La crisis sanitaria causada por el Covid-19 ha dado paso a una crisis económica sin precedentes. El debate sobre cómo responder a la emergencia pasa así de las medidas de confinamiento y la infraestructura –equipo y personal sanitario, volumen de test, capacidad de rastreo– a su impacto económico y las medidas necesarias para evitar una depresión prolongada. Entra así en juego el futuro de la globalización. La pandemia plantea la necesidad de relocalizar procesos productivos –por ejemplo, la fabricación de mascarillas– para no depender de cadenas internacionales que se han revelado frágiles en situaciones de emergencia. Pero el debate no es tan sencillo como aceptar o rechazar la interdependencia económica entre países.

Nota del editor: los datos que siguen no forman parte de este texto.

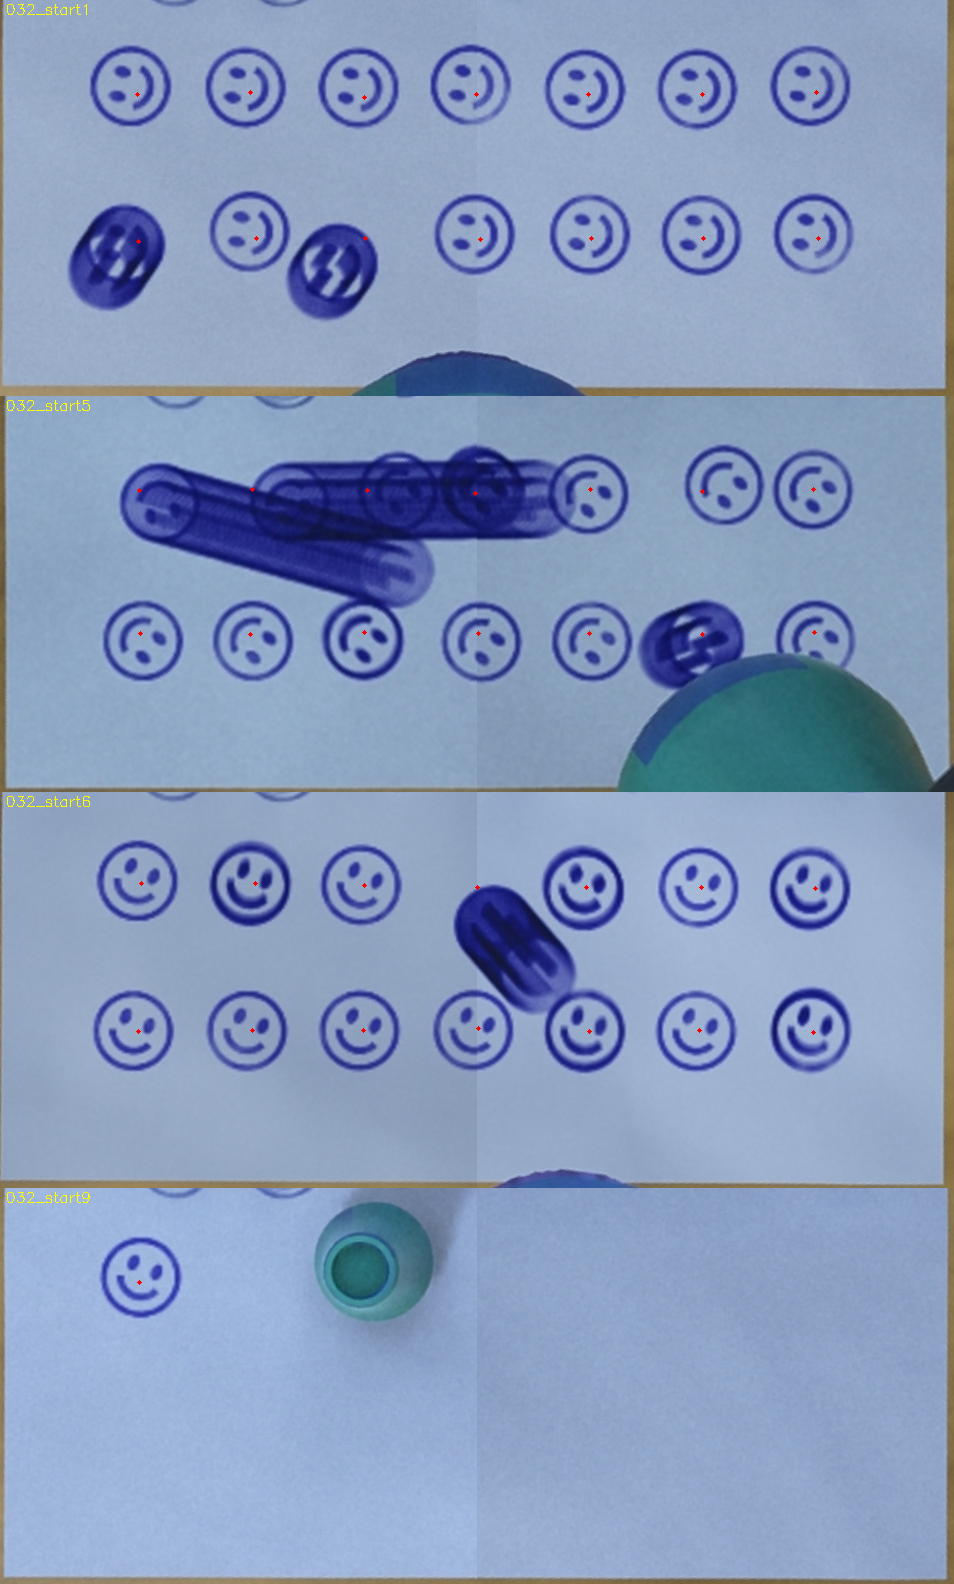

El mejor ejemplo de sus aristas se encuentra en el sector agrícola en Europa. Una actividad económica políticamente sensible, al menos atendiendo al volumen de recursos que le destina la Política Agraria Común (presupuesto para el período 2014-2020: más de 400,000 millones de euros). Se trata, como es obvio, de una actividad que se desarrolla en los propios Estados miembros. Pero un volumen considerable de sus trabajadores son extranjeros: bien migrantes intra-europeos, bien provenientes de fuera de la Unión Europea.

Las restricciones de movilidad decretadas para frenar el avance de la pandemia, las medidas de distanciamiento social y la hibernación económica ponen en riesgo las cosechas europeas de 2020. Pero el impacto de este shock es asimétrico, dependiendo de la posición de cada país en la economía europea. Sirvan como ejemplo las diferencias entre dos Estados miembros: España, un país cuyo sector agrícola requiere mano de obra inmigrante, principalmente de fuera de la Unión; y Rumanía, cuyos trabajadores temporeros migran al norte de Europa para proporcionar un servicio que continúa siendo vital.

Los dilemas de un campo sin migrantes

El 7 de abril, el gobierno español aprobó una serie de medidas para agilizar las contrataciones en huertas y explotaciones agrícolas del país, permitiendo que parados y trabajadores bajo un ERTE se incorporen al trabajo rural. La decisión es fruto de la ausencia de operarios en el sector: faltan en torno a 80,000 empleados para la temporada de 2020, según el ministerio de Agricultura. Nísperos y ajos en Alicante, fruta de hueso en el valle del Jerte, podas de viñas, esquilado de ovejas… la lista de tareas a desempeñar entre mayo y septiembre es larga y requiere a profesionales cualificados (por ejemplo, en el caso de los esquiladores).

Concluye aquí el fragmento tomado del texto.